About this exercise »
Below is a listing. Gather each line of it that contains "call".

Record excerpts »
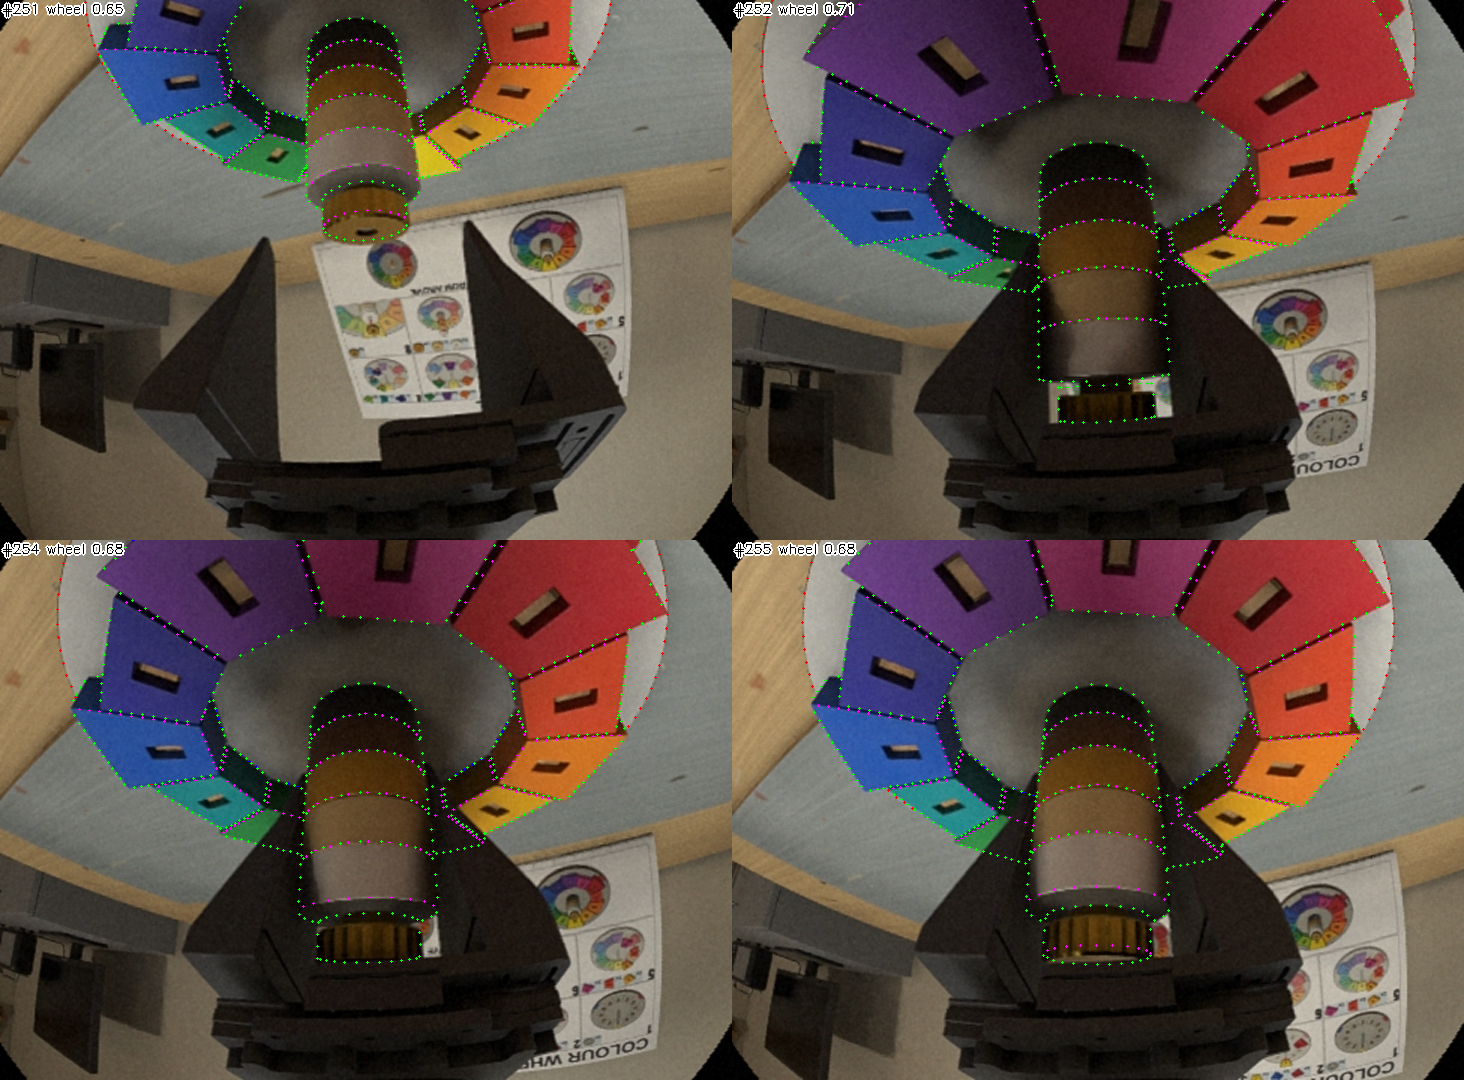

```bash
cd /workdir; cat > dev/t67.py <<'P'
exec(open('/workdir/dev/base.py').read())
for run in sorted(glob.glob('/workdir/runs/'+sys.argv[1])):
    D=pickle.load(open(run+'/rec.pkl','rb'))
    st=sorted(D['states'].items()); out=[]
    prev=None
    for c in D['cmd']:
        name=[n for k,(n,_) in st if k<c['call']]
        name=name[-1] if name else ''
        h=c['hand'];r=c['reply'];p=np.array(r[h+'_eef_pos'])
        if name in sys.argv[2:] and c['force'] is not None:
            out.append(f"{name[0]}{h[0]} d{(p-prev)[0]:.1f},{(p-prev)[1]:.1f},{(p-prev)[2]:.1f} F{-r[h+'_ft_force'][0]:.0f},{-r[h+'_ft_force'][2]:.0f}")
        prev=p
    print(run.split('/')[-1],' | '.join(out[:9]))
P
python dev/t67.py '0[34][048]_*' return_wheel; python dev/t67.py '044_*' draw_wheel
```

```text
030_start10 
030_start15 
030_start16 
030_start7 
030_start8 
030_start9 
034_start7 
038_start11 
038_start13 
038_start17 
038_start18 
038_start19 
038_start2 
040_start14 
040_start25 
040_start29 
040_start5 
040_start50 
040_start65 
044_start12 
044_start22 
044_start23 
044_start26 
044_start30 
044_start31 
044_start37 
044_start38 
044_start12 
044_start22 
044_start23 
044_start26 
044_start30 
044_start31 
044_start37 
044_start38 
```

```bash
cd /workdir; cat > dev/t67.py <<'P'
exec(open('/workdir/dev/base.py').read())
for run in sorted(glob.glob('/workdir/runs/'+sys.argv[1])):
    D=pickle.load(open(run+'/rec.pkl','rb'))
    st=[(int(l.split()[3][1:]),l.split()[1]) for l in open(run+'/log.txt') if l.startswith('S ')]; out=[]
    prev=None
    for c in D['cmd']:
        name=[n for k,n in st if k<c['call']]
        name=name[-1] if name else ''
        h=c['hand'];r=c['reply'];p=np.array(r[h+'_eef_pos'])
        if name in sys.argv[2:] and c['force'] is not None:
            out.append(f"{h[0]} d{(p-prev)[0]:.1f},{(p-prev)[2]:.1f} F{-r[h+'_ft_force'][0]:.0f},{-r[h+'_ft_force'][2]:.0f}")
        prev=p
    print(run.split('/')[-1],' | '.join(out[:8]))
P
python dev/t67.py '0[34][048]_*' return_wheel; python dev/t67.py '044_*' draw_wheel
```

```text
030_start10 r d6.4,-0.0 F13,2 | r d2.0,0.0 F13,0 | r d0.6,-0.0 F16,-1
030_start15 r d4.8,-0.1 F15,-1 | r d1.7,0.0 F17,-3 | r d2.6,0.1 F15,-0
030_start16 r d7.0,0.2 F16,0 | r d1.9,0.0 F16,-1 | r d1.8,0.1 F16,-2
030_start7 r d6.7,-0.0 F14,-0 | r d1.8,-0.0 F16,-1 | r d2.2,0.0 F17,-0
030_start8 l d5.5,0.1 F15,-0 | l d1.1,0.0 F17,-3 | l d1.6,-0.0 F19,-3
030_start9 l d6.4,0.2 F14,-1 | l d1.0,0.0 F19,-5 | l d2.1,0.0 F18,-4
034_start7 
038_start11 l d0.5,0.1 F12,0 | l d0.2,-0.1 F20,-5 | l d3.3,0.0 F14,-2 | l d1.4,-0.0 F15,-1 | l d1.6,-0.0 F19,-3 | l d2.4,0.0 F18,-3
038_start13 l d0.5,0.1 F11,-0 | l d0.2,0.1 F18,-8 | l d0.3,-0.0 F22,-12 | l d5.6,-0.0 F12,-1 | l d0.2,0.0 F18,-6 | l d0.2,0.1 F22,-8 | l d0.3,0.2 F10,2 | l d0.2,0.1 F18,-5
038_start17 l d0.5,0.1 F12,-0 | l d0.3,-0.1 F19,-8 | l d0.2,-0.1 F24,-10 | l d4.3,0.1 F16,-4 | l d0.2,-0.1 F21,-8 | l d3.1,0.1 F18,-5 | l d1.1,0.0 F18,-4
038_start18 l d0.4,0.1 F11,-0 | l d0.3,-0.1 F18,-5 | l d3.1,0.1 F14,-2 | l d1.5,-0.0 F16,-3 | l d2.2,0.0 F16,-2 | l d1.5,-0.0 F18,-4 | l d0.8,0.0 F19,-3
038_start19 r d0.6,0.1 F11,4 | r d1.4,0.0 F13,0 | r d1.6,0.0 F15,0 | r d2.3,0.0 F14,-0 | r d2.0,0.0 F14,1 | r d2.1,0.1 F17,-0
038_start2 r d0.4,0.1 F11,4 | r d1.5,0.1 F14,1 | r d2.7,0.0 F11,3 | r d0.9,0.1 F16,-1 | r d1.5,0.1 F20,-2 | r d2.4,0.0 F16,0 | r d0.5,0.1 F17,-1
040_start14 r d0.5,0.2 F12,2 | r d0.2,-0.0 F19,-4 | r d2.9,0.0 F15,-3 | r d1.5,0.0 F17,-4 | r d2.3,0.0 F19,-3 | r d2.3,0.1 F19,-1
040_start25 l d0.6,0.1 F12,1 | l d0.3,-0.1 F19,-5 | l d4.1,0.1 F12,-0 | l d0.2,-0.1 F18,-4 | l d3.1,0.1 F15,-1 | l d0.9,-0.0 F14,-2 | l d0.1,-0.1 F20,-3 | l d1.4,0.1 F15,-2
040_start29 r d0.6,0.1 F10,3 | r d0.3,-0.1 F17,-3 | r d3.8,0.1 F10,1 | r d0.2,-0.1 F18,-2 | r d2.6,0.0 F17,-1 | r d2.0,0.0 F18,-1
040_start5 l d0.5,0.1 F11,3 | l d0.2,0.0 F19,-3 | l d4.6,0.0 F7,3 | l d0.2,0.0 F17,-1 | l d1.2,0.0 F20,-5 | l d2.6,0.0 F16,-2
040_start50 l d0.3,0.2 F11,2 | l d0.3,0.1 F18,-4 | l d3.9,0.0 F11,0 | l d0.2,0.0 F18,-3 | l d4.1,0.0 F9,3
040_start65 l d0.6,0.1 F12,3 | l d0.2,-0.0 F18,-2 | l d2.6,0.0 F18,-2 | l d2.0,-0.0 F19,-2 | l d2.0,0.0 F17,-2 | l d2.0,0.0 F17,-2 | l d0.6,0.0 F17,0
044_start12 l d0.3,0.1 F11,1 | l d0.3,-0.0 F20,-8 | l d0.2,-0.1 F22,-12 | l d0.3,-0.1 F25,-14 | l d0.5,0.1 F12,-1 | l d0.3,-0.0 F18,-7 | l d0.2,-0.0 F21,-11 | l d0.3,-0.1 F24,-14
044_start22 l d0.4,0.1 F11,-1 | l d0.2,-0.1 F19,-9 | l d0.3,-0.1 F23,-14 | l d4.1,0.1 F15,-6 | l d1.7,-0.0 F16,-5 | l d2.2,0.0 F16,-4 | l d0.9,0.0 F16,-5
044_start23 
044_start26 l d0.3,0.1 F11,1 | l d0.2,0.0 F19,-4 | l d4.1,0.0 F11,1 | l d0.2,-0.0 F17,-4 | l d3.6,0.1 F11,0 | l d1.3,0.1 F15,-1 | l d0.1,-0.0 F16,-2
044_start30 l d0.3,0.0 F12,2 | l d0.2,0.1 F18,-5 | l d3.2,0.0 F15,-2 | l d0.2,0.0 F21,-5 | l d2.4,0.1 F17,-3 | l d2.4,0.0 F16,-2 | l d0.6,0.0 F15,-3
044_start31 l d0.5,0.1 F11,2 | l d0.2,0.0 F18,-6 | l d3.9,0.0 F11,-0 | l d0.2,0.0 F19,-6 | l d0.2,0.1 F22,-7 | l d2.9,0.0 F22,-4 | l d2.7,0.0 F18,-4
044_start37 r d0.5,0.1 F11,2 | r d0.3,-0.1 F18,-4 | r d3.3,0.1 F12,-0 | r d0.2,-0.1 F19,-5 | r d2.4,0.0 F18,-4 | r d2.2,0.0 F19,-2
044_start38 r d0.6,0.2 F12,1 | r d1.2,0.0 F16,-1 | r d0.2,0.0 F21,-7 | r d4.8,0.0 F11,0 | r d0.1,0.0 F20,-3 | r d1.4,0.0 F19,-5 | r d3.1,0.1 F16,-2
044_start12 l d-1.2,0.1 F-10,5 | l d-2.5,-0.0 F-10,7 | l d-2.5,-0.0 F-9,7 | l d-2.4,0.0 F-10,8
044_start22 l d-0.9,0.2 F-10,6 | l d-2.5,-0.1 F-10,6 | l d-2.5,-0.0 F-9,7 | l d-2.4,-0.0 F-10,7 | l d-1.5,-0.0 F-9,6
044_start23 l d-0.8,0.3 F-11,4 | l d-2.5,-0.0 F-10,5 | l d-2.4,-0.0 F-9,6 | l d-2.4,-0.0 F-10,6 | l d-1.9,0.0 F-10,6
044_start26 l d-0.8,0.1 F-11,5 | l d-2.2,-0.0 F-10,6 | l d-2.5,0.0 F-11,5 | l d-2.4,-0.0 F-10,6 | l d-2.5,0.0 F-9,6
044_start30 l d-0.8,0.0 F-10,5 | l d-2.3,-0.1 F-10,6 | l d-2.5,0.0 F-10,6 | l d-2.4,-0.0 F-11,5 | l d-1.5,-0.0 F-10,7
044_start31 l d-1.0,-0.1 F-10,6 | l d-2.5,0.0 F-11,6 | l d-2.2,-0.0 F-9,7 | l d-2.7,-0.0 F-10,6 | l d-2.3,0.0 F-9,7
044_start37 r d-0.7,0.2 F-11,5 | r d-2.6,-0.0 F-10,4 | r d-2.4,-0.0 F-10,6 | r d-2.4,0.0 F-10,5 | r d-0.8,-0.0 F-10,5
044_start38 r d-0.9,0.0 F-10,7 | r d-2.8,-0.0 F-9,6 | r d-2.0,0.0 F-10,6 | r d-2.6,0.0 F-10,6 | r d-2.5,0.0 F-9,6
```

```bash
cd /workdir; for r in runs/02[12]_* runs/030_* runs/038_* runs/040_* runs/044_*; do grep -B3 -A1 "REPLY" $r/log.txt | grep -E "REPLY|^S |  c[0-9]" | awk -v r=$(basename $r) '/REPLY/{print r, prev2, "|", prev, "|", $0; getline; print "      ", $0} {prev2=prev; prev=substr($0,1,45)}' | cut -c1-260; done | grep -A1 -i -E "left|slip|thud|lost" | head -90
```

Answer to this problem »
        name=[n for k,(n,_) in st if k<c['call']]
        name=[n for k,n in st if k<c['call']]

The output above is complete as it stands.